Hard Water, what is it?

The term "hard water" is used to describe water that has a high mineral content, and comes from the ground (no in-home filtration/water softener). Ground water is treated using chemicals such as chlorine to clean the water. The degree of hardness becomes greater as the mineral content increases. The term “hard water” was originally coined to refer to water that was difficult or hard to work with. Hard water requires much more soap, shampoo, or detergent than soft water; and the minerals in hard water can decrease soap’s lathering capabilities. Hard water makes it harder to wash your hair. Hard water tends to make the cuticle of your hair stand up, which makes your hair feel rough and tangly. Since your hair is tangled and rough, it is more difficult to rinse out all of the soap.

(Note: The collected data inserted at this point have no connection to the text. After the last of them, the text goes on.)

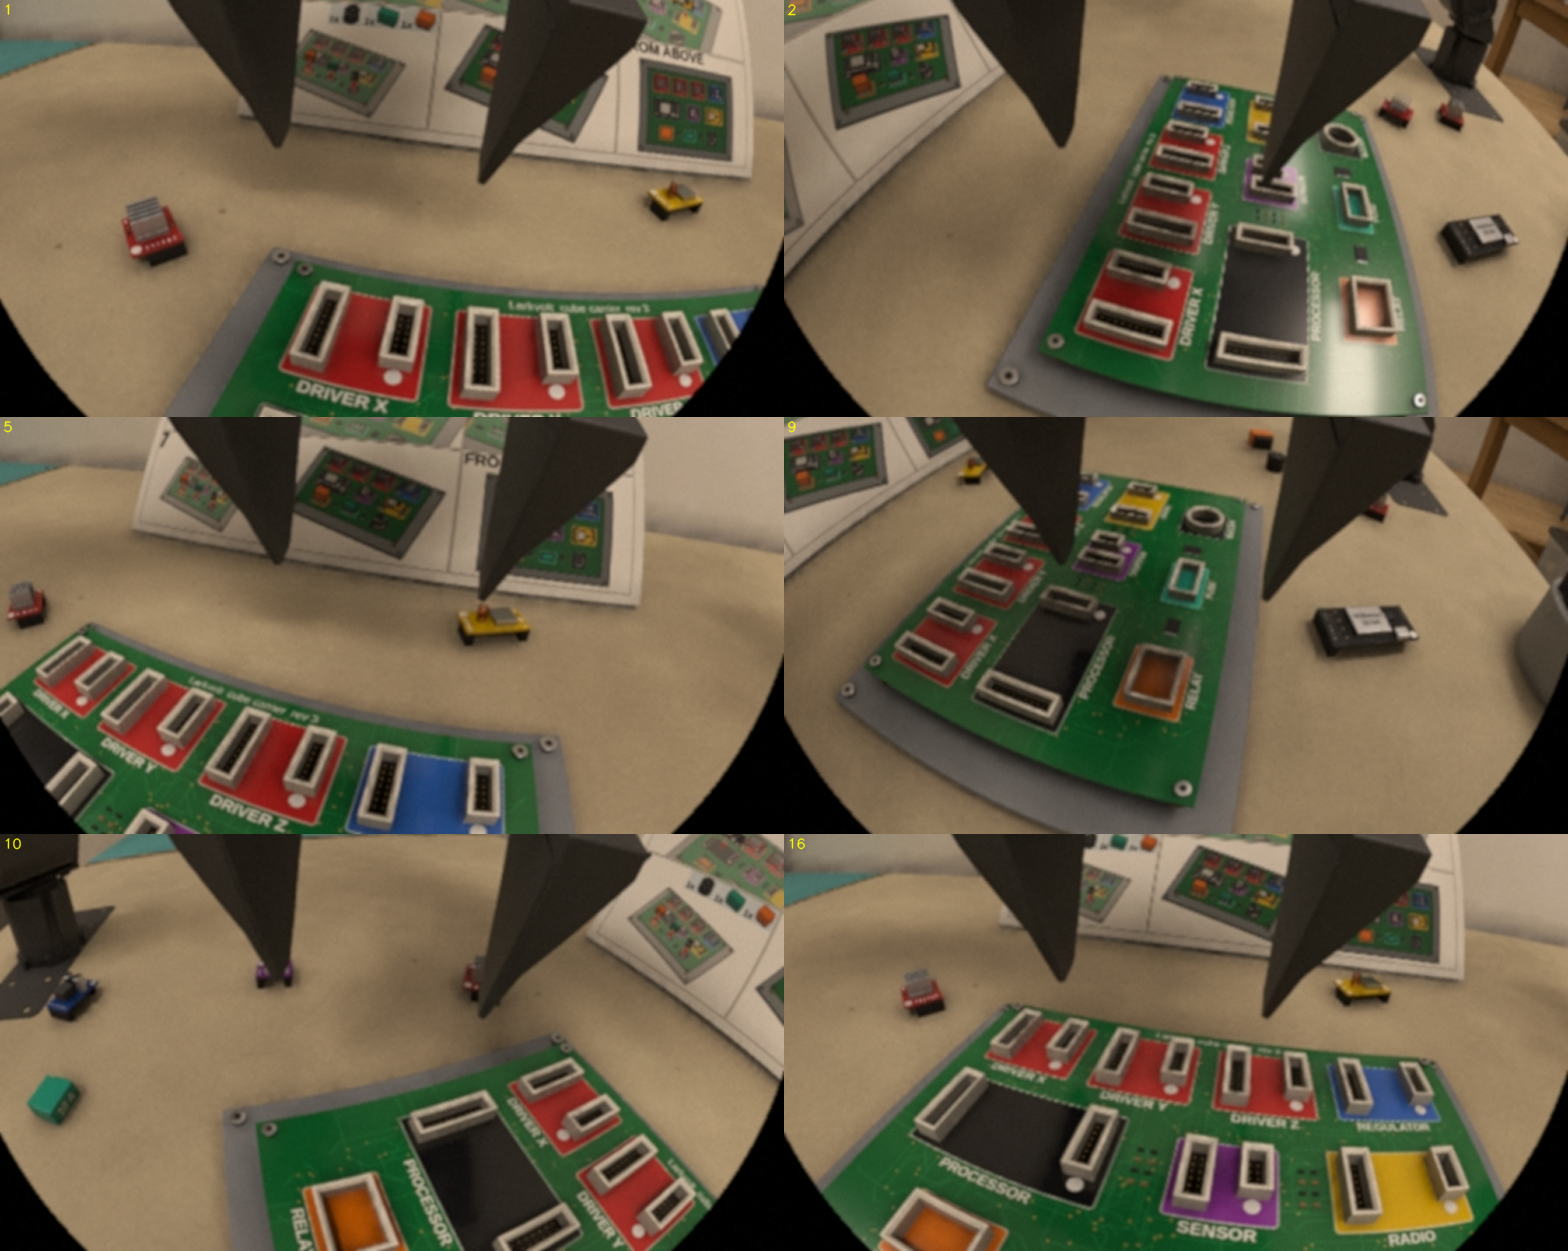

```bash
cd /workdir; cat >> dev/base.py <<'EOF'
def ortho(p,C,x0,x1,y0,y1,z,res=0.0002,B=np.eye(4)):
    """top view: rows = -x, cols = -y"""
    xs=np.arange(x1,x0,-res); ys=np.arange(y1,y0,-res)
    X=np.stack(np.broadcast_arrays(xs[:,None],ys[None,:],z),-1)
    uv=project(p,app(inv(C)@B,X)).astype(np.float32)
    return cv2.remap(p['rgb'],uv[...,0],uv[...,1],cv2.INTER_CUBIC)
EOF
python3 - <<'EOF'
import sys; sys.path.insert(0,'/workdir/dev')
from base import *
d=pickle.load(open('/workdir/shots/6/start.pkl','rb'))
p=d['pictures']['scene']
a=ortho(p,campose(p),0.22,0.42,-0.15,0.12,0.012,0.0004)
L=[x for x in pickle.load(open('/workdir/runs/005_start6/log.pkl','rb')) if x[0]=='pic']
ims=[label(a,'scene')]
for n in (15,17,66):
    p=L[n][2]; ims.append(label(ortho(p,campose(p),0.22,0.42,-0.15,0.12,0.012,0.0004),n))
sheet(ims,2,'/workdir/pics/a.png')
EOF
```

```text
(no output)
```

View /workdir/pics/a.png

But I have a water softener... now what?

The term “Water Softeners” refers to a group of water treatment products whose main purpose is to reduce or eliminate hard water conditions on water with high levels of calcium, most commonly using a salt based system. They will not do anything other than remove multivalent mineral or metals from the water. Any micro-organisms, chemicals and most sediment present in the raw water will still be present after softening. As for your skin and hair, typical dry skin and hair is the result of chlorine in the water which will dry out your skin and hair.

Chlorine and Salt dry out hair! What can I do??

We obviously need to wash our hair and can’t do that without water, so there are a two big things we can do to prevent the drying effects of our water.

First, if you are washing every day, stop it. Unless you go out playing in mud, or you have been swimming, your hair does not require daily shampooing. If your hair gets oily quickly, try only using your conditioner about midshaft to ends. Avoiding the scalp entirely makes way for your natural oils to act as nature’s perfect conditioner without creating a greasy mess.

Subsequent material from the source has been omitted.